Um den US-Bemühungen für eine Beruhigung der Lage in Nahost Nachdruck zu verleihen, wird der zuständige stellvertretende Außenminister William Burns am Wochenende erstmals seit August Israel und die palästinensischen Autonomiegebiete besuchen. Auch US-Präsident George W. Bush hatte bei seinem Besuch in London vergangene Woche ungewöhnlich scharfe Kritik an Tel Aviv geübt. Israel müsse "den Siedlungsbau einstellen, illegale Außenposten auflösen und die tägliche Demütigung der palästinensischen Bevölkerung beenden", sagte Bush.
Grob gesagt wollen die USA ihre Kreditgarantien etwa um jenen Betrag reduzieren, den Israel für die Besiedelung der besetzten palästinensischen Gebiete ausgibt. Laut einer Erhebung der israelischen Tageszeitung "Haaretz" werden dafür, ohne den Kosten für den militärischen Schutz, rund 500 Mill. Dollar ausgegeben.
Auswirkungen fraglich
Israels Regierung spielte die US-Maßnahme herunter. "Fakt ist, dass die USA keinerlei politischen Druck auf uns ausüben", sagte Vizepremier Ehud Olmert. Die Entscheidung sei in gegenseitigem Einverständnis getroffen worden.

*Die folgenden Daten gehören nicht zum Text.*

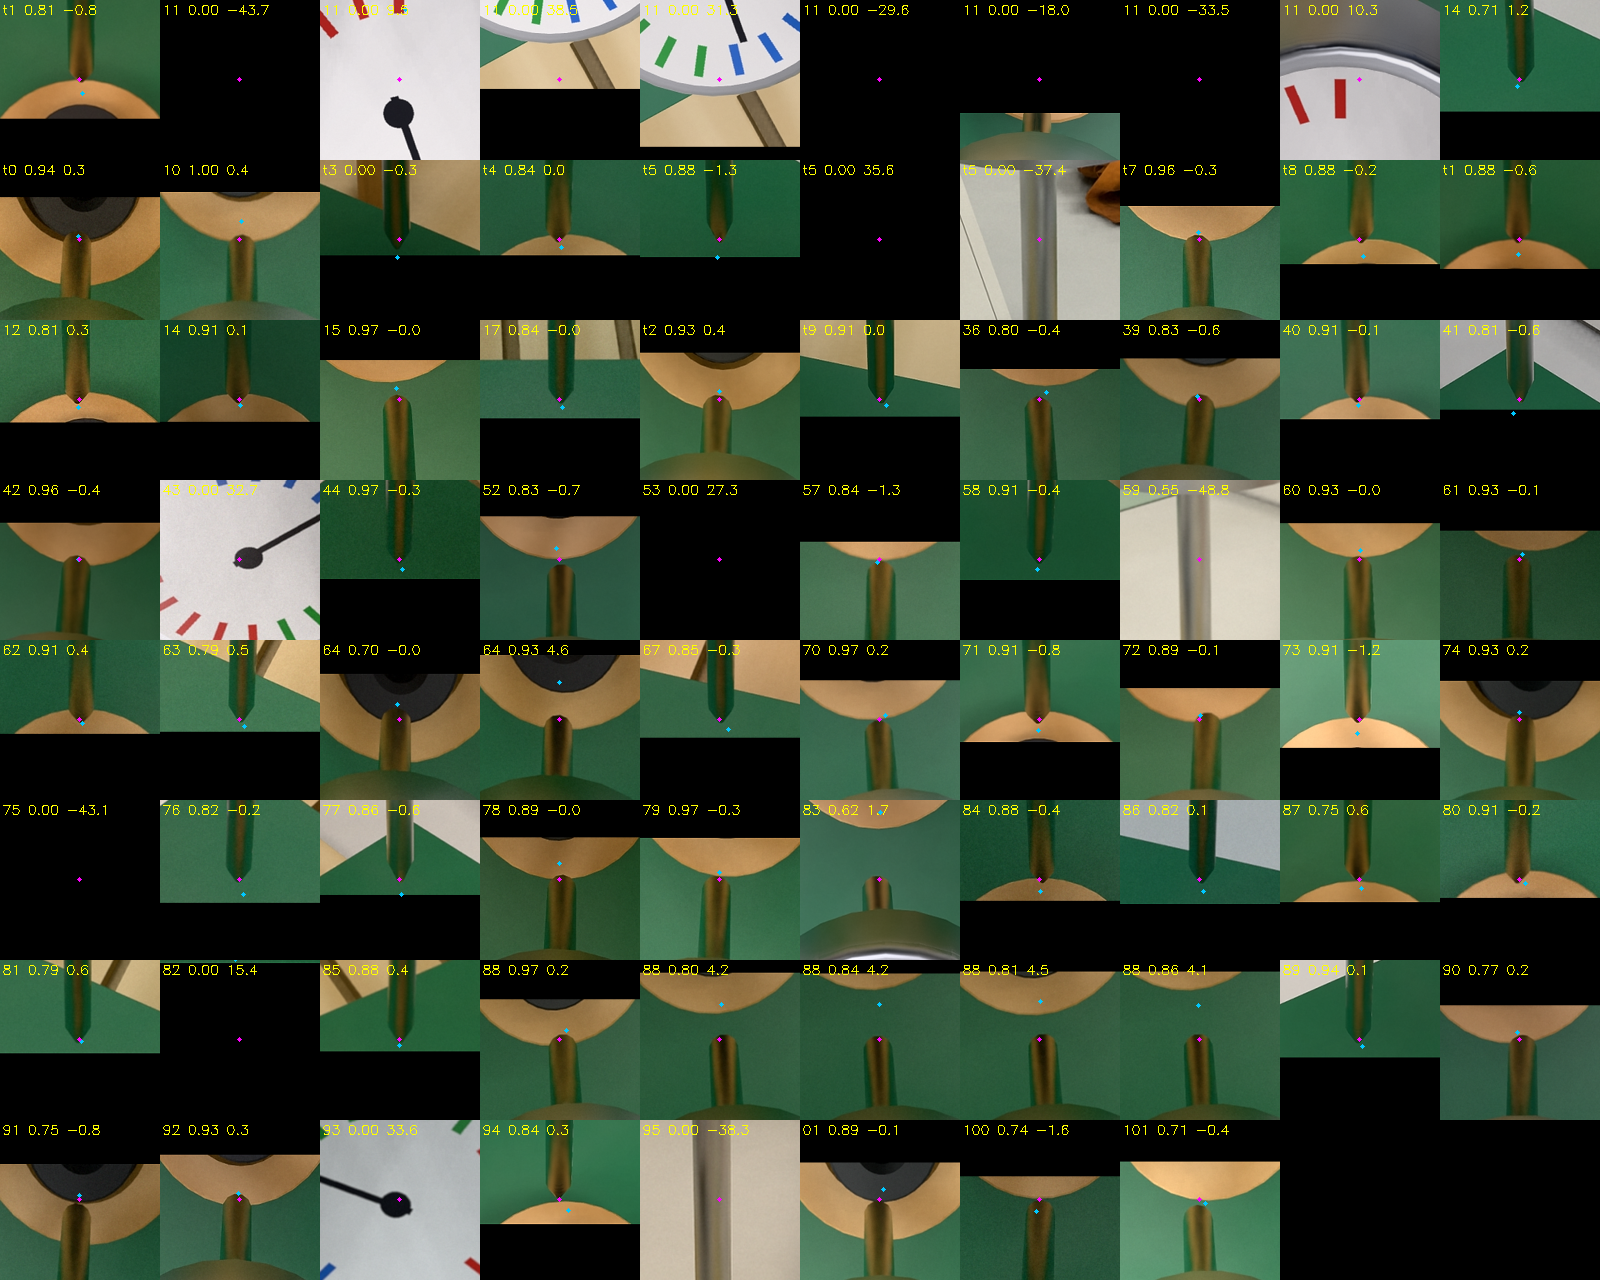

Auch der palästinensische Chef-Verhandler Saeb Erekat hegte Zweifel, dass die Israelis ihr Verhalten in den besetzten Gebieten ändern werden.
Einlenken gegenüber EU?
Olmert, der auch Israels Handelsminister ist, kündigte indes ein Einlenken im Herkunftsbezeichnungs-Streit mit der EU an. Israel hat bisher Produkte aus Siedlungen in den besetzten Gebieten widerrechtlich als "Made in Israel" bezeichnet, und damit massiv gegen das Freihandelsabkommen mit der EU verstoßen. Demnach genießen israelische Exporte in EU-Ländern hohe Zollvergünstigungen, die nach dem Völkerrecht aber nicht für Waren aus besetzten Gebieten gelten.